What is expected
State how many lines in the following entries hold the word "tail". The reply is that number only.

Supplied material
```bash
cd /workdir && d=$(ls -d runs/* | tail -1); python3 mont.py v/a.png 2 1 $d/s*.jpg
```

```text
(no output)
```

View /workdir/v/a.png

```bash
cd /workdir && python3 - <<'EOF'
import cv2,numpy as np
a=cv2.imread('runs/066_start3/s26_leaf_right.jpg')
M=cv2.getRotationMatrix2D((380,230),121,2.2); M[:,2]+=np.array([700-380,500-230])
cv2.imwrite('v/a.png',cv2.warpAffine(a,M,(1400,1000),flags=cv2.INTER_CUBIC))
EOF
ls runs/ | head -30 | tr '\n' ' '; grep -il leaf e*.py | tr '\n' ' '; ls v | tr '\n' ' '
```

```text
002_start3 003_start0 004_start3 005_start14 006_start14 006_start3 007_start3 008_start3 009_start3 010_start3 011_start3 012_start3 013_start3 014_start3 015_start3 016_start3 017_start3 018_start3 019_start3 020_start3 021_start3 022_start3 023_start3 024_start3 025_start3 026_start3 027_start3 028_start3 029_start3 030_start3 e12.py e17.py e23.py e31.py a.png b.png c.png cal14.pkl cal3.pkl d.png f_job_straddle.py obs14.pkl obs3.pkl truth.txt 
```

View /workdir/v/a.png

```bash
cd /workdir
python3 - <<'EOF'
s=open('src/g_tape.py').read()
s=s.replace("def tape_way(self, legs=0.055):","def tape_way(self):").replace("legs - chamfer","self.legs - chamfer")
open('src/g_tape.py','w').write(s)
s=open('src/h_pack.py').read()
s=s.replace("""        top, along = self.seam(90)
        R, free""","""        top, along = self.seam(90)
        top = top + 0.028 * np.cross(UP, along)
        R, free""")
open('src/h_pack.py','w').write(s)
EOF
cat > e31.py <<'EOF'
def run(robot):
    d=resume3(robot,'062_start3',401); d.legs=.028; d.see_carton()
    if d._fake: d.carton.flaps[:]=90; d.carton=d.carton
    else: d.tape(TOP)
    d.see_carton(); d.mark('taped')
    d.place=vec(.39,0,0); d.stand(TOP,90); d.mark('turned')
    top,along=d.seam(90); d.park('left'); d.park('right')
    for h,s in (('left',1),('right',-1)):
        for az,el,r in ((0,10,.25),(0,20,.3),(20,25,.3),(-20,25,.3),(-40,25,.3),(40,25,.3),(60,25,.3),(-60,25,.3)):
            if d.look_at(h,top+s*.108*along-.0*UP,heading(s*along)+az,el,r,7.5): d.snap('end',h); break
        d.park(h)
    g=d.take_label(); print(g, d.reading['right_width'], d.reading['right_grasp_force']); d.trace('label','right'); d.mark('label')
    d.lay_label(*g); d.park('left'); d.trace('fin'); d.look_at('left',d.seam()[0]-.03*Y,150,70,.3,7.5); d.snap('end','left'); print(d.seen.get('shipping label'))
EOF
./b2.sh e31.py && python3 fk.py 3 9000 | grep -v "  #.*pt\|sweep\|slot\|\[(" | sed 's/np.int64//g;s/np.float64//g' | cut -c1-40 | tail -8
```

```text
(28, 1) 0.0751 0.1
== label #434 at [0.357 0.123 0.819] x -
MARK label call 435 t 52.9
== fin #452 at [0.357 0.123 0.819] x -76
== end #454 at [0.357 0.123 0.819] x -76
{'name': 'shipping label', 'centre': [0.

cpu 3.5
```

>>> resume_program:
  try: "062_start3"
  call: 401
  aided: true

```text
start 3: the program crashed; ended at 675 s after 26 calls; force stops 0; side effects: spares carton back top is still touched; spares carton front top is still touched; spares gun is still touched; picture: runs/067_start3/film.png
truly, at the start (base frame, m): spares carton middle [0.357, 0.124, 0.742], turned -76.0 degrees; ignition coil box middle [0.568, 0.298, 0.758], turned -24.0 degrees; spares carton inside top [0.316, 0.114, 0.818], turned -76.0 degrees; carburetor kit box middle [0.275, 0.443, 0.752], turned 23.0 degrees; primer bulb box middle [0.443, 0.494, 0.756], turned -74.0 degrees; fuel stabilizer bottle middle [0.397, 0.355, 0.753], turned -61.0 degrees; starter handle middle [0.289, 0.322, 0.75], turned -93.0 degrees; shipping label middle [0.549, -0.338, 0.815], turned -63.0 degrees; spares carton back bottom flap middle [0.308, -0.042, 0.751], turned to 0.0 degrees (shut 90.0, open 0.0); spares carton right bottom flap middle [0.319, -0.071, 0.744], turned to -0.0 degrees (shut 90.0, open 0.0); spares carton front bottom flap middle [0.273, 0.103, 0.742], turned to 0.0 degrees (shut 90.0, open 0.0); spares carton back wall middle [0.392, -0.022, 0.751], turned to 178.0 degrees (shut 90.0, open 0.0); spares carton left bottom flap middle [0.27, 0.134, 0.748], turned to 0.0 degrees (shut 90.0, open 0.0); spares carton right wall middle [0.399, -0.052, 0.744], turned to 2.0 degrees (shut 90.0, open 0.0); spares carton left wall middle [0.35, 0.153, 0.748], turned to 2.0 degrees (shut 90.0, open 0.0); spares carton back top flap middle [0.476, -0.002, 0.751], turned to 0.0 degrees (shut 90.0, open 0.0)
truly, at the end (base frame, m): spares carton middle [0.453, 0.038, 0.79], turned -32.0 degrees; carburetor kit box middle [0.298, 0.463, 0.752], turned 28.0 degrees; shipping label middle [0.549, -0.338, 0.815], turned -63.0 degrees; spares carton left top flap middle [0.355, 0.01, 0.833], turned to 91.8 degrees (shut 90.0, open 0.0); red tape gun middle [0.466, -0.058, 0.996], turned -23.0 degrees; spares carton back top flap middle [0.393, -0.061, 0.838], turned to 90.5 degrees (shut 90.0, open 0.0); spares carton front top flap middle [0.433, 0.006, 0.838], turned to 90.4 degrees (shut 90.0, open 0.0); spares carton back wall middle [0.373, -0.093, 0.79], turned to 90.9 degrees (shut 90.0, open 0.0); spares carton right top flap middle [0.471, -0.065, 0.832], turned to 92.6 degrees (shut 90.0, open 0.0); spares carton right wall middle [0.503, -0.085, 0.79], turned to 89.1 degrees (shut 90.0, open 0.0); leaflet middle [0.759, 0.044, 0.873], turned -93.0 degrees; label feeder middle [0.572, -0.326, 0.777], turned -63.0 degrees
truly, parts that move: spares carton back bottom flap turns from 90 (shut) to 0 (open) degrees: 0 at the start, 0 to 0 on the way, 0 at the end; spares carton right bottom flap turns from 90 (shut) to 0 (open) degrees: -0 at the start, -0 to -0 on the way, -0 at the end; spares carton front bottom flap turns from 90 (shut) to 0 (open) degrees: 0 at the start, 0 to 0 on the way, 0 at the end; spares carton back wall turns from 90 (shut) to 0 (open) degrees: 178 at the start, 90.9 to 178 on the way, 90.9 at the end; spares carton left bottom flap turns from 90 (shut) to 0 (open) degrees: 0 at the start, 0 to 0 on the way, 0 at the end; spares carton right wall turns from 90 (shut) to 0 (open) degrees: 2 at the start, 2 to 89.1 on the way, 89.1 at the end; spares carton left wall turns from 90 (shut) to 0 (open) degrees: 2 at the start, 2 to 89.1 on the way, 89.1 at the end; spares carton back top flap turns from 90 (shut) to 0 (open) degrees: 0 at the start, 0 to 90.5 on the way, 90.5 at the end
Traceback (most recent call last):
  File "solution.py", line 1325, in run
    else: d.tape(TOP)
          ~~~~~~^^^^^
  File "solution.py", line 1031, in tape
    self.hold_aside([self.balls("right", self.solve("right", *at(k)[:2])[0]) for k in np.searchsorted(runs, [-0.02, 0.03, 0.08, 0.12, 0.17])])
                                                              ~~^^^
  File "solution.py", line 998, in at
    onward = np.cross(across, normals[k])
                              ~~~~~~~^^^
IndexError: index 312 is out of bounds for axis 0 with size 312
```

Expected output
2